Composição de 'canto' (lugar, recanto) e 'empoeirado' (coberto de poeira).

Origem

Século XVI

Composição de 'canto' (do latim cantus, 'canto', 'melodia', mas aqui no sentido de 'recanto', 'lugar') e 'empoeirado' (do latim pulverosus, 'cheio de pó'). A junção reflete a observação literal de um local com acúmulo de poeira.

Mudanças de sentido

Século XVI

Sentido literal: um local onde se acumula poeira.

Séculos XVII-XIX

Sentido figurado: associado a abandono, desuso, negligência, esquecimento. Pode se referir a objetos, lugares, ideias ou sentimentos.

Século XX - Atualidade

Mantém os sentidos anteriores, com ênfase em aspectos culturais, de memória e de patrimônio. Pode ser usado para descrever a falta de atualização de conhecimentos ou práticas.
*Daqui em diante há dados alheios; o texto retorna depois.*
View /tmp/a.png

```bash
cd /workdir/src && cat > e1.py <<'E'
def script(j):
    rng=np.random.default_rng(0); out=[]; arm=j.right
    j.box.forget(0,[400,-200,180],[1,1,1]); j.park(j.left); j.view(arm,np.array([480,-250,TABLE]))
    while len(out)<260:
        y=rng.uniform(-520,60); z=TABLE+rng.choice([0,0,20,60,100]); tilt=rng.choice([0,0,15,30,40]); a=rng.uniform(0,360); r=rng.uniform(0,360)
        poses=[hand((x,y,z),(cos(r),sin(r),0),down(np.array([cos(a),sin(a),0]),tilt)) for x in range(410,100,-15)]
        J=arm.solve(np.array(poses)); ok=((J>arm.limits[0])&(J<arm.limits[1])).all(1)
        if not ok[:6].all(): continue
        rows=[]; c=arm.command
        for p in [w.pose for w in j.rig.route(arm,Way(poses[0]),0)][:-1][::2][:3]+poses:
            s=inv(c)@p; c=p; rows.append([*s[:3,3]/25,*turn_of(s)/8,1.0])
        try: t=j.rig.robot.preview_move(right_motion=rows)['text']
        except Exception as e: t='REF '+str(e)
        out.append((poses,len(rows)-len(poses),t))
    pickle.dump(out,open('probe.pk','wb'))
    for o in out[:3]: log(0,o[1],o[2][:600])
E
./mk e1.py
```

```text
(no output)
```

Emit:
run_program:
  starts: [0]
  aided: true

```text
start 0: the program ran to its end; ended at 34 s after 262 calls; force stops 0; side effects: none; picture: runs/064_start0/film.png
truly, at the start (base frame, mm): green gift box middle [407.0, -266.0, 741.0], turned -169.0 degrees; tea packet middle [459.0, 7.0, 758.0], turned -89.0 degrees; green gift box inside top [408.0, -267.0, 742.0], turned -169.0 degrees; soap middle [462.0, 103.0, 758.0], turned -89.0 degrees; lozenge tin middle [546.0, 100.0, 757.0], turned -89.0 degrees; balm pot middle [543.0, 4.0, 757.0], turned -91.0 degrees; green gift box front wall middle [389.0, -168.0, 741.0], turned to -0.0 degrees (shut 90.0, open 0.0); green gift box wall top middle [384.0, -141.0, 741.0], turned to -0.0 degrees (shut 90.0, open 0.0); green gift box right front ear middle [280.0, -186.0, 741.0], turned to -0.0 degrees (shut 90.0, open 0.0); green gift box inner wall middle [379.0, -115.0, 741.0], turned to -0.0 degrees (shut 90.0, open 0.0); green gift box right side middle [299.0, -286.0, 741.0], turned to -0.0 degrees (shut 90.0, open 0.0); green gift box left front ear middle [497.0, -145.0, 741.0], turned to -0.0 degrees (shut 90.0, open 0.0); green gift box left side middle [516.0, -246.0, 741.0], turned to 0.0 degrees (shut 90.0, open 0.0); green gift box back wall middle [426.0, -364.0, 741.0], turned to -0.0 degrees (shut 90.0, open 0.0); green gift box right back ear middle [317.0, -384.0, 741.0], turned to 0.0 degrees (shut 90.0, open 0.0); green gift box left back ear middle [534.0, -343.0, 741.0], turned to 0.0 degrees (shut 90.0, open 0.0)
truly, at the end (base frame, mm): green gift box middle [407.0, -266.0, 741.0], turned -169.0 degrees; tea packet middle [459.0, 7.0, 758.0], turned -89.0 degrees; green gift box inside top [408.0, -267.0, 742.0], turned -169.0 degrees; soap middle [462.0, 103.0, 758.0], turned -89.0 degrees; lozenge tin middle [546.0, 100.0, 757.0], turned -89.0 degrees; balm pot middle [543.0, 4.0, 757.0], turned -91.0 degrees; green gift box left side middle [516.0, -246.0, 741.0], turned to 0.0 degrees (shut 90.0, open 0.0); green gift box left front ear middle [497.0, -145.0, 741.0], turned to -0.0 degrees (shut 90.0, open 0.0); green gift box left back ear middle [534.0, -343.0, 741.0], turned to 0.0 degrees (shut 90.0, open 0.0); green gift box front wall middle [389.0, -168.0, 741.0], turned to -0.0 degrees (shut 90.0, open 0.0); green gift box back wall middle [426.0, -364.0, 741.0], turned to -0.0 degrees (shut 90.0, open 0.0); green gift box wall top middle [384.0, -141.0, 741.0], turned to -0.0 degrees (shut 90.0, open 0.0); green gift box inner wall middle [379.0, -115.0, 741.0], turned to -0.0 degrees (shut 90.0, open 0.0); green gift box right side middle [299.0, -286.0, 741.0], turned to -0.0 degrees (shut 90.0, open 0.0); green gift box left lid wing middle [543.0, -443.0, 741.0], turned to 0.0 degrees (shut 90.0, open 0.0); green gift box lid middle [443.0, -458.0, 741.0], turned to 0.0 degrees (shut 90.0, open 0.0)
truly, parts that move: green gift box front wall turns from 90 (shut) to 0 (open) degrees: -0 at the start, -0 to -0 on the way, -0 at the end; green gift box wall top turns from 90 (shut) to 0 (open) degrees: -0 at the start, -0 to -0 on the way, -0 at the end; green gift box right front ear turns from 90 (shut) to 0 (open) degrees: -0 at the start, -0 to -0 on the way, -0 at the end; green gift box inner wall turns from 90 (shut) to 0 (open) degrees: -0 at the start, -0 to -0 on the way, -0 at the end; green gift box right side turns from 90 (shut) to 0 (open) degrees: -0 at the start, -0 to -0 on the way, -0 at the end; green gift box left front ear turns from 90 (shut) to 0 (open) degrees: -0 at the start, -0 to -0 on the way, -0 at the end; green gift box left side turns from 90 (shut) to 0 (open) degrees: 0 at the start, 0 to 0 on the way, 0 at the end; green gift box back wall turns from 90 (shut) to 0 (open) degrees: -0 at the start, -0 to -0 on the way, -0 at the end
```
Em contextos contemporâneos, 'canto-empoeirado' pode evocar nostalgia, mas também a necessidade de resgate e revitalização. A poeira, nesse sentido, simboliza o tempo que passou e a necessidade de 'limpar' e redescobrir.

Primeiro registro

Século XVII

Registros em crônicas e relatos de viagem que descrevem ambientes domésticos ou públicos em estado de desuso. A documentação exata é difícil devido à natureza coloquial e descritiva do termo.

Momentos culturais

Século XIX

Presente em obras literárias românticas e realistas para descrever cenários de decadência, abandono ou de memórias passadas, como em casas antigas ou objetos esquecidos.

Século XX

Utilizado em canções populares e poesia para evocar sentimentos de saudade, melancolia ou a passagem do tempo.

Atualidade

Aparece em discussões sobre patrimônio histórico, memória cultural e em narrativas que exploram o tema do esquecimento e do resgate.

Vida emocional

Evoca sentimentos de nostalgia, melancolia, abandono, mas também de mistério e descoberta. Pode gerar um senso de valorização do passado e do que foi esquecido.

Vida digital

Menos comum em buscas diretas, mas aparece em conteúdos relacionados a fotografia de 'lugares abandonados' (urbex), história, literatura e nostalgia. Pode ser usado em legendas de fotos ou em discussões sobre memórias.

Representações

Século XX - Atualidade

Frequentemente retratado em filmes e novelas que abordam temas de passado, memória, casas antigas, objetos herdados ou locais abandonados, para criar atmosfera e simbolizar o tempo.

Comparações culturais

Inglês: 'dusty corner' (canto empoeirado, literal e figurado), 'forgotten place' (lugar esquecido). Espanhol: 'rincón polvoriento' (canto empoeirado, literal e figurado), 'lugar olvidado' (lugar esquecido). Francês: 'coin poussiéreux' (canto empoeirado). Alemão: 'staubige Ecke' (canto empoeirado).

Relevância atual

O termo mantém sua relevância ao descrever tanto a condição física de locais e objetos quanto, metaforicamente, o estado de desuso ou esquecimento de ideias, memórias e aspectos culturais. É um termo que evoca a passagem do tempo e a importância da memória.

Formação e Composição

Século XVI - Início da formação do português brasileiro. O termo 'canto' (do latim cantus, 'canto', 'melodia') e 'empoeirado' (do latim pulverosus, 'cheio de pó') começam a ser usados em conjunto, inicialmente de forma literal para descrever um local com poeira.

Consolidação do Sentido Figurado

Séculos XVII-XIX - O termo 'canto-empoeirado' ganha conotação de abandono, desuso e negligência, aplicado a objetos, lugares e até mesmo a memórias ou sentimentos esquecidos. O uso se expande para a literatura e a linguagem coloquial.

Uso Contemporâneo

Século XX - Atualidade - O termo mantém seu sentido de local ou objeto empoeirado, mas também é usado metaforicamente para descrever aspectos da cultura, da memória ou de relações interpessoais que foram negligenciados ou esquecidos. Ganha força em contextos literários, artísticos e em discussões sobre patrimônio e memória.

canto-empoeirado

Composição de 'canto' (lugar, recanto) e 'empoeirado' (coberto de poeira).